Premier Shimon Peres, pressing ahead with his efforts to revive the faltering Middle East peace process, met with U.S. Ambassador Thomas Pickering today to discuss ways to arrange international auspices for direct talks between Israel and a Jordanian-Palestinian delegation.
King Hussein of Jordan insists an international framework is necessary if he is to negotiate with Israel. Israel has rejected Hussein’s proposal that the talks be held under the auspices of the United Nations Security Council with the participation of its five permanent members, including the Soviet Union.
Pickering was accompanied at today’s meeting by Wat Cluverius, the outgoing U.S. Consul in East Jerusalem who has been appointed the State Department’s special envoy to promote Middle East peace negotiations. Cluverius will be replaced by another veteran of Mideast diplomacy, Morris Draper, who was closely involved with former special envoy Philip Habib in trying to resolve the Lebanon conflict several years ago.

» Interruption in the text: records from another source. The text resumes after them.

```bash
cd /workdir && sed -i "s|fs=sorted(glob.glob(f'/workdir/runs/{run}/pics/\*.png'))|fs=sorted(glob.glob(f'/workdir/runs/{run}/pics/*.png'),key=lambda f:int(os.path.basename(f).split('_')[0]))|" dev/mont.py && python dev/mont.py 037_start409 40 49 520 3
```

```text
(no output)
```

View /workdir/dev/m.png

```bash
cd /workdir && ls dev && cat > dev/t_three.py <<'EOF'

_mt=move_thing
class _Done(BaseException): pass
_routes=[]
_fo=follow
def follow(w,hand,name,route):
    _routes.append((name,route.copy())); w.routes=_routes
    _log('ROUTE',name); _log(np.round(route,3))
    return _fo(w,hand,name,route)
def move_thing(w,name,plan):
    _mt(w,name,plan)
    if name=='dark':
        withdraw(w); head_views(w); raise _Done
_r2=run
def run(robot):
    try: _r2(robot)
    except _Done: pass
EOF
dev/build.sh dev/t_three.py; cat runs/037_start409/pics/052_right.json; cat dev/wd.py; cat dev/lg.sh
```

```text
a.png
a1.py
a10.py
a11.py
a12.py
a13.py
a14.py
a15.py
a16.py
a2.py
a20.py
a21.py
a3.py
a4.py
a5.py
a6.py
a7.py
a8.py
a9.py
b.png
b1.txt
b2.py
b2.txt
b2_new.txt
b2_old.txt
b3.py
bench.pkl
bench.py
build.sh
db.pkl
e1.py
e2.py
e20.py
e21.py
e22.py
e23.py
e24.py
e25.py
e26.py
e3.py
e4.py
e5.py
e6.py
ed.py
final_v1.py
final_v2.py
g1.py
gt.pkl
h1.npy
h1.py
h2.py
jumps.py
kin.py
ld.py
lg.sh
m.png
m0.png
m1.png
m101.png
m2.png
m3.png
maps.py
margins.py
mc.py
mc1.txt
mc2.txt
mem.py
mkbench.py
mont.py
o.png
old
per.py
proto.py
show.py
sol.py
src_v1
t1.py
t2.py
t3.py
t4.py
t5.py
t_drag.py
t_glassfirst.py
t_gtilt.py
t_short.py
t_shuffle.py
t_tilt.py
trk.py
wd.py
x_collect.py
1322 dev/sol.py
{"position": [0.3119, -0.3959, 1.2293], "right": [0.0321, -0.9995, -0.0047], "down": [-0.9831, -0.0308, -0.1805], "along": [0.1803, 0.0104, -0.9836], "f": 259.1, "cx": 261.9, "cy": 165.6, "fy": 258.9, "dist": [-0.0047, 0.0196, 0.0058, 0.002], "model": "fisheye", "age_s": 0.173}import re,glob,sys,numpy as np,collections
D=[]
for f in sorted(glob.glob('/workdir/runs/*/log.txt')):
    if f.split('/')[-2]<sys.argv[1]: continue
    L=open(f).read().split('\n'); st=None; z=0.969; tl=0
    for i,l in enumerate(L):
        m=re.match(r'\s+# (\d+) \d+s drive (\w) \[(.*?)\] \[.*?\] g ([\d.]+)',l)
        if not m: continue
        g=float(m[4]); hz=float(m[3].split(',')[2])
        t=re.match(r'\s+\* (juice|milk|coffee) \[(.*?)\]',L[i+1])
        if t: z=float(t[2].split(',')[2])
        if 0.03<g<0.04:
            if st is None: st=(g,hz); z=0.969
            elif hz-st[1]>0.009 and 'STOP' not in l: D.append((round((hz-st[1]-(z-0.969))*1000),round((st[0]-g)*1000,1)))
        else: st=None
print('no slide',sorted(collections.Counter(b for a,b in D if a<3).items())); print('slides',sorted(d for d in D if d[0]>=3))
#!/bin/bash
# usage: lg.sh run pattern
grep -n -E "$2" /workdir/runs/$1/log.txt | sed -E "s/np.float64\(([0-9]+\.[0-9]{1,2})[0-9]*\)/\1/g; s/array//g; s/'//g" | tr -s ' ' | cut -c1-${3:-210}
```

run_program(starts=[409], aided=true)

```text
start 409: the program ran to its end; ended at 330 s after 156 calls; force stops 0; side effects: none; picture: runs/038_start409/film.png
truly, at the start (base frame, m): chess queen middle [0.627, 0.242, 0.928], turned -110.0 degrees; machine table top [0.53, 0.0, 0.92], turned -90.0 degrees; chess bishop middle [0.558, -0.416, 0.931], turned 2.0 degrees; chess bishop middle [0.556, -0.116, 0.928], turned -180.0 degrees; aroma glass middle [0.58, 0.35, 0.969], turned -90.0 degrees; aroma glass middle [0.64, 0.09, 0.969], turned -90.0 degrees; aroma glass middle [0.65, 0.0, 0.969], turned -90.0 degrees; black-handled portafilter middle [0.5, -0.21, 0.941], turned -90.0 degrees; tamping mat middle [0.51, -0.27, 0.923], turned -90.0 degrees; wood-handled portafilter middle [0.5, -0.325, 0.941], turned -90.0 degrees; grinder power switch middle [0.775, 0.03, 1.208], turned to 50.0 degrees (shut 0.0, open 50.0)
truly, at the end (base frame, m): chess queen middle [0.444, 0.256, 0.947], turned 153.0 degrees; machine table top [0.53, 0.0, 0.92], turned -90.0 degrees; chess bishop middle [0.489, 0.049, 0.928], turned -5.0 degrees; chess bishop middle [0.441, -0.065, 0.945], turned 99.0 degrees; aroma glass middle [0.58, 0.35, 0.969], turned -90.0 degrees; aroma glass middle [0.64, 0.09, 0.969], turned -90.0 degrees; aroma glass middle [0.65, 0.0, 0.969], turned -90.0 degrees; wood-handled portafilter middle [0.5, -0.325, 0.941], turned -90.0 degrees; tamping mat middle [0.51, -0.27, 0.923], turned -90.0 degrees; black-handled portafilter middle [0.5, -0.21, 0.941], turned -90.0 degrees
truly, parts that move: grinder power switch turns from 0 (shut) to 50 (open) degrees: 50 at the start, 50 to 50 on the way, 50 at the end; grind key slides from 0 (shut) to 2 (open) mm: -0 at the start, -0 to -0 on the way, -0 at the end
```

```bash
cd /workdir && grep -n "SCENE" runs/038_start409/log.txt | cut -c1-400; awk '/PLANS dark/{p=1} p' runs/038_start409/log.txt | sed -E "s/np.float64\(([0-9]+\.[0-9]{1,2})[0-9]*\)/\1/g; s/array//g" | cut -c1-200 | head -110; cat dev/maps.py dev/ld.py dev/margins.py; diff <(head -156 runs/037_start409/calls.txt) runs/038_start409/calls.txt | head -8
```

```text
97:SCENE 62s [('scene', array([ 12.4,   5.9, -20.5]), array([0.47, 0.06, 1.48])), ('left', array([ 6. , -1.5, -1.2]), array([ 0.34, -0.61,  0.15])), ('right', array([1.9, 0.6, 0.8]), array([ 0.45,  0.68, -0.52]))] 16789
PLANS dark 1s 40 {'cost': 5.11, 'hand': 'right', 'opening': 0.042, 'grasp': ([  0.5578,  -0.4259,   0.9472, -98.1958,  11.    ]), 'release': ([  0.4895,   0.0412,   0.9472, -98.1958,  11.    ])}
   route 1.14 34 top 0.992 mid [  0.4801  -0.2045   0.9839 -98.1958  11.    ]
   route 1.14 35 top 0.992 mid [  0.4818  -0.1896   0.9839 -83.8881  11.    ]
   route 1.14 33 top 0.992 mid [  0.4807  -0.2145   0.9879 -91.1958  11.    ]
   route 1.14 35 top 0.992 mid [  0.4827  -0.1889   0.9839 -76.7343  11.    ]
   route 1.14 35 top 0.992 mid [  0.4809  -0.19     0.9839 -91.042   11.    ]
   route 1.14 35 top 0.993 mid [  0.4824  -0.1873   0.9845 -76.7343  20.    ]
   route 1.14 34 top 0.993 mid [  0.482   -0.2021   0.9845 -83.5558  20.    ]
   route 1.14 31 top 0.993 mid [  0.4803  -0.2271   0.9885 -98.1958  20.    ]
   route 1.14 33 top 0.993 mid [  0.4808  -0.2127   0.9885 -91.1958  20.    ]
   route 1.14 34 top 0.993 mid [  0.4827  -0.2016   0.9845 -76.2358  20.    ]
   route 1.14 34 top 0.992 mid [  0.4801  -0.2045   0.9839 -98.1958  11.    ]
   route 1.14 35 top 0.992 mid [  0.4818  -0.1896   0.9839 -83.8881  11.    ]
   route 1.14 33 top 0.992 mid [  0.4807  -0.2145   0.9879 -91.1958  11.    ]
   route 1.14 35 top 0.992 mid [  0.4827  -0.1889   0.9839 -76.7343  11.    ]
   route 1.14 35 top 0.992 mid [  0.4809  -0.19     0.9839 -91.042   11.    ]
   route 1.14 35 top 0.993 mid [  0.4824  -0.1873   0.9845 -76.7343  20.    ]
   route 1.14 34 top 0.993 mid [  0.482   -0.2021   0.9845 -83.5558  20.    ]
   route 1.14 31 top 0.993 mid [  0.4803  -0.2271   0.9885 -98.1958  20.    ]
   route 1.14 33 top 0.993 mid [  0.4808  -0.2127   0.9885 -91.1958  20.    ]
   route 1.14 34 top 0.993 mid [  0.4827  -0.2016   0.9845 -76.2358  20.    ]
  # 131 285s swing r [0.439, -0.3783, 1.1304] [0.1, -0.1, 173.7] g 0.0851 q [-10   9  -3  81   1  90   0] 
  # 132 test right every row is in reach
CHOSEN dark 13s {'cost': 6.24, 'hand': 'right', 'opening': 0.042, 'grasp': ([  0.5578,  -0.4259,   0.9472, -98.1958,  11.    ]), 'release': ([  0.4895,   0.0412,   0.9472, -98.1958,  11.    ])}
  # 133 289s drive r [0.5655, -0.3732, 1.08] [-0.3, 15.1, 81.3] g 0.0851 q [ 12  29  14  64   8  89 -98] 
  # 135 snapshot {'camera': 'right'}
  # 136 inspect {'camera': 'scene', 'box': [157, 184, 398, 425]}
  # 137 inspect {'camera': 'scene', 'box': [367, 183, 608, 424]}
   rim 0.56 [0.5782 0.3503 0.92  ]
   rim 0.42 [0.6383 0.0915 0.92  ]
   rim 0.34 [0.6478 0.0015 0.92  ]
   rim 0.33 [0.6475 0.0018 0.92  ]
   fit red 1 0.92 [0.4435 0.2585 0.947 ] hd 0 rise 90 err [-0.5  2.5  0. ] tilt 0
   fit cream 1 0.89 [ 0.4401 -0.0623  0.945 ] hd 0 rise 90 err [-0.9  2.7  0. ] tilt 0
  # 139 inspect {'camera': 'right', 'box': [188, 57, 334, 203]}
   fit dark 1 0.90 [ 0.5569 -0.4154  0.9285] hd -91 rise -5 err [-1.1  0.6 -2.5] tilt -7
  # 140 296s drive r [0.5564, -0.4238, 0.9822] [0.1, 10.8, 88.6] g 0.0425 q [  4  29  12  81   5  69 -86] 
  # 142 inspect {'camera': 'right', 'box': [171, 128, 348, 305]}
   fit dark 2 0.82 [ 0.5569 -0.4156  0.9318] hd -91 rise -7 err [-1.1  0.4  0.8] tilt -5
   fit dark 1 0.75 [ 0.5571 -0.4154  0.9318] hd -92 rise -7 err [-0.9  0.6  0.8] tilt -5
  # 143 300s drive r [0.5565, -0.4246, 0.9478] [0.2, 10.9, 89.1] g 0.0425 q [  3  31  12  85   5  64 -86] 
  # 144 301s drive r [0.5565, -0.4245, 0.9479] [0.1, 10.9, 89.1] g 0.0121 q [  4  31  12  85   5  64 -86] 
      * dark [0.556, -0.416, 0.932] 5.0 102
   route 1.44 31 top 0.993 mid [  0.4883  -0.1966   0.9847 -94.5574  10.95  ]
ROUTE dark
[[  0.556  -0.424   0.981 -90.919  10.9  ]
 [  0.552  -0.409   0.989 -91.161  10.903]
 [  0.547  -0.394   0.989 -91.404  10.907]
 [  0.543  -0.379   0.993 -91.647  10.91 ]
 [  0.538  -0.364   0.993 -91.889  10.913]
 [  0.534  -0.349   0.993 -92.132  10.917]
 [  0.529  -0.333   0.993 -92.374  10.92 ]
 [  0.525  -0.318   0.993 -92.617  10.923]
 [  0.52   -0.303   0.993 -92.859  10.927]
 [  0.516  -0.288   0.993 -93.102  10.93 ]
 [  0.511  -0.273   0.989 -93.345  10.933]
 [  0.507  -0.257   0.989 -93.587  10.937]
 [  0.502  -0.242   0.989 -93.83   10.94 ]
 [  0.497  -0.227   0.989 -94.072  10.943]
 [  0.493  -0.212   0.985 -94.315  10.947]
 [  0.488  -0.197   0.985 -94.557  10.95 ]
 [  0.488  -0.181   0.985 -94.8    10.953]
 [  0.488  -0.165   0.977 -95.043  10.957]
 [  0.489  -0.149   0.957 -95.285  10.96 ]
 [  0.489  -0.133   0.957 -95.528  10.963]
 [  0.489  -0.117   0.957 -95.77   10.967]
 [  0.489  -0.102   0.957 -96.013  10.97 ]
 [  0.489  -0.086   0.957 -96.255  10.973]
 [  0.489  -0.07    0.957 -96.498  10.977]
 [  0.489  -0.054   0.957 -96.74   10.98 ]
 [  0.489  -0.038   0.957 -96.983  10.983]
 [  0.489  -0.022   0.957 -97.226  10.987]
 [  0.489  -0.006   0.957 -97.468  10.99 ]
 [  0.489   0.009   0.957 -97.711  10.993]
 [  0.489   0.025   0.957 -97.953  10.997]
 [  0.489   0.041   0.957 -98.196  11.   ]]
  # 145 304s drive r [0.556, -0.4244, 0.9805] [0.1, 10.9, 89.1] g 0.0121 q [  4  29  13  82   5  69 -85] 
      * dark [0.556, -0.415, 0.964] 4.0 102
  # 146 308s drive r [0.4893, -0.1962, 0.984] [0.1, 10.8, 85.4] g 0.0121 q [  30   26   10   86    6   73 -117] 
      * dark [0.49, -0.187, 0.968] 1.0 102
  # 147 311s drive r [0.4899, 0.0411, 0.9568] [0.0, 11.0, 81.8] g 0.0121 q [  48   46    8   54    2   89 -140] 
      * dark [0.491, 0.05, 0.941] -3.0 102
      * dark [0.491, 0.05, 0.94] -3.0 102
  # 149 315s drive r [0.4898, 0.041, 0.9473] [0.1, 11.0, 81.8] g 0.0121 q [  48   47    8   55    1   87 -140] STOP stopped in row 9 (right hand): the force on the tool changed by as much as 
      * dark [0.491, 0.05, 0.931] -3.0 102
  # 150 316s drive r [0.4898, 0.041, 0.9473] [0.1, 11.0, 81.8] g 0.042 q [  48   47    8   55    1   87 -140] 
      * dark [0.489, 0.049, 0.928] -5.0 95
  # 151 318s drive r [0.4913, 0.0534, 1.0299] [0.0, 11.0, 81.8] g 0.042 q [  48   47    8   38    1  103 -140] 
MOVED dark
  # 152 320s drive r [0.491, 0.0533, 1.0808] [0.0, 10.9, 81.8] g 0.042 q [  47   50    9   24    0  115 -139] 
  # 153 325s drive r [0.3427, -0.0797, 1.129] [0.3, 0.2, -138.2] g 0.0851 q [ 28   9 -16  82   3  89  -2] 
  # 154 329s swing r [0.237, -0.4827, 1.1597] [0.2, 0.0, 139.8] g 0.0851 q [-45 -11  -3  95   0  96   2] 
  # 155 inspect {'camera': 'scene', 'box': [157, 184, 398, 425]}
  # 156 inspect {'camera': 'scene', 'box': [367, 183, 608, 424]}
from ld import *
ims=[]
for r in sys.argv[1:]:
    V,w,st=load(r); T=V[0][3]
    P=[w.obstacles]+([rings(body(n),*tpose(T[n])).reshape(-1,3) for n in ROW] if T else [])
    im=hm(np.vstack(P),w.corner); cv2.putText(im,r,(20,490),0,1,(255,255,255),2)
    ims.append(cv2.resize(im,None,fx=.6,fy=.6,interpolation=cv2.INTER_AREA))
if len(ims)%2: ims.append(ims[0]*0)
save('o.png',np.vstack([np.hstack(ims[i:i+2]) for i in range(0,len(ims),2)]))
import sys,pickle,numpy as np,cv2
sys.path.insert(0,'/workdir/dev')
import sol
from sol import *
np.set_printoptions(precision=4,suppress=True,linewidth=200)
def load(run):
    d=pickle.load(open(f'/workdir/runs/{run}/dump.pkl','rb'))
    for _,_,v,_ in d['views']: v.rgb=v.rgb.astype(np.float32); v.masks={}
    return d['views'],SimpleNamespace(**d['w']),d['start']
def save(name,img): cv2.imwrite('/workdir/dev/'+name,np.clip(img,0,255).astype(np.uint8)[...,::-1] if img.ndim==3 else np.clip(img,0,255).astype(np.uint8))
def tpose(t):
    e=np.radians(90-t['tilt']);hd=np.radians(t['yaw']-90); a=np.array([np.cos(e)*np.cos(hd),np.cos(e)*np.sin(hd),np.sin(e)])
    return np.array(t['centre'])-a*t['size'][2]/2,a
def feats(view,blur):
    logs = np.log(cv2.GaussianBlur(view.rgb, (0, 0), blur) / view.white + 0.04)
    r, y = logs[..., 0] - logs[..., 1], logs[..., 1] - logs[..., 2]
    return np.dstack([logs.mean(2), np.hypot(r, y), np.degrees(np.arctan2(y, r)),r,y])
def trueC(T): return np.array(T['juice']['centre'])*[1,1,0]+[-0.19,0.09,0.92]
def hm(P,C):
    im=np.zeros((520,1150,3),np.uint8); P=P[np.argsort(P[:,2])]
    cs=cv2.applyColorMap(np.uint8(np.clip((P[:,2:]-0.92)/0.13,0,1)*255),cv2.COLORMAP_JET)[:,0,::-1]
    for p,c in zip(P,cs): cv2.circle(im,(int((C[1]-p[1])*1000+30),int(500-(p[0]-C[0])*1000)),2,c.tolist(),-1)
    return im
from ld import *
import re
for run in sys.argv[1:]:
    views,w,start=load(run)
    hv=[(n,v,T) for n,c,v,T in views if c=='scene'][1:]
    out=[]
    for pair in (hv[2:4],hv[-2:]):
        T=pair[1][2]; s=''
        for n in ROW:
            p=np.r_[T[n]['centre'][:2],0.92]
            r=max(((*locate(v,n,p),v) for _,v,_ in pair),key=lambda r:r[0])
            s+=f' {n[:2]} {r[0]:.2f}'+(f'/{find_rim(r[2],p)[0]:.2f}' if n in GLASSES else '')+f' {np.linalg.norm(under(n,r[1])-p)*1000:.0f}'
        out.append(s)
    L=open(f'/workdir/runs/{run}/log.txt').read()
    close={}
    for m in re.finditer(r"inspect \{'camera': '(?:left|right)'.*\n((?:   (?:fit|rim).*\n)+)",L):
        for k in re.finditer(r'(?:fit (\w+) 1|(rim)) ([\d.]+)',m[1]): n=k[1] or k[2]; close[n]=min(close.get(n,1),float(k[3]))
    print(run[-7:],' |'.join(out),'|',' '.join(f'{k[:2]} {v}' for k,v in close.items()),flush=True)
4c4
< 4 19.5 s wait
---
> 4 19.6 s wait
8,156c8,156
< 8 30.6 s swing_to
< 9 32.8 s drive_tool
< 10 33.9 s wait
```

Israeli sources said Pickering briefed Peres on the outcome of Secretary of State George Shultz’s presummit talks in Moscow this week. He briefed Foreign Minister and Deputy Premier Yitzhak Shamir separately on the same subject. Israel Radio reported today that Shultz had failed to persuade the Kremlin to free imprisoned Jewish activist Anatoly Shcharansky as a good will gesture in advance of this month’s summit meeting between President Reagan and Soviet leader Mikhail Gorbachev.
Meanwhile, officials here dismissed as worthless Palestine Liberation Organization chief Yasir Arafat’s statement in Cairo last night that the PLO opposed all terrorist acts against innocent, defenseless people. Arafat sought to distinguish between such attacks and what he called legitimate resistance to the Israeli occupation of Palestine.
A spokesman for the Prime Ministers’ Office asked rhetorically, “What fool would believe Arafat?”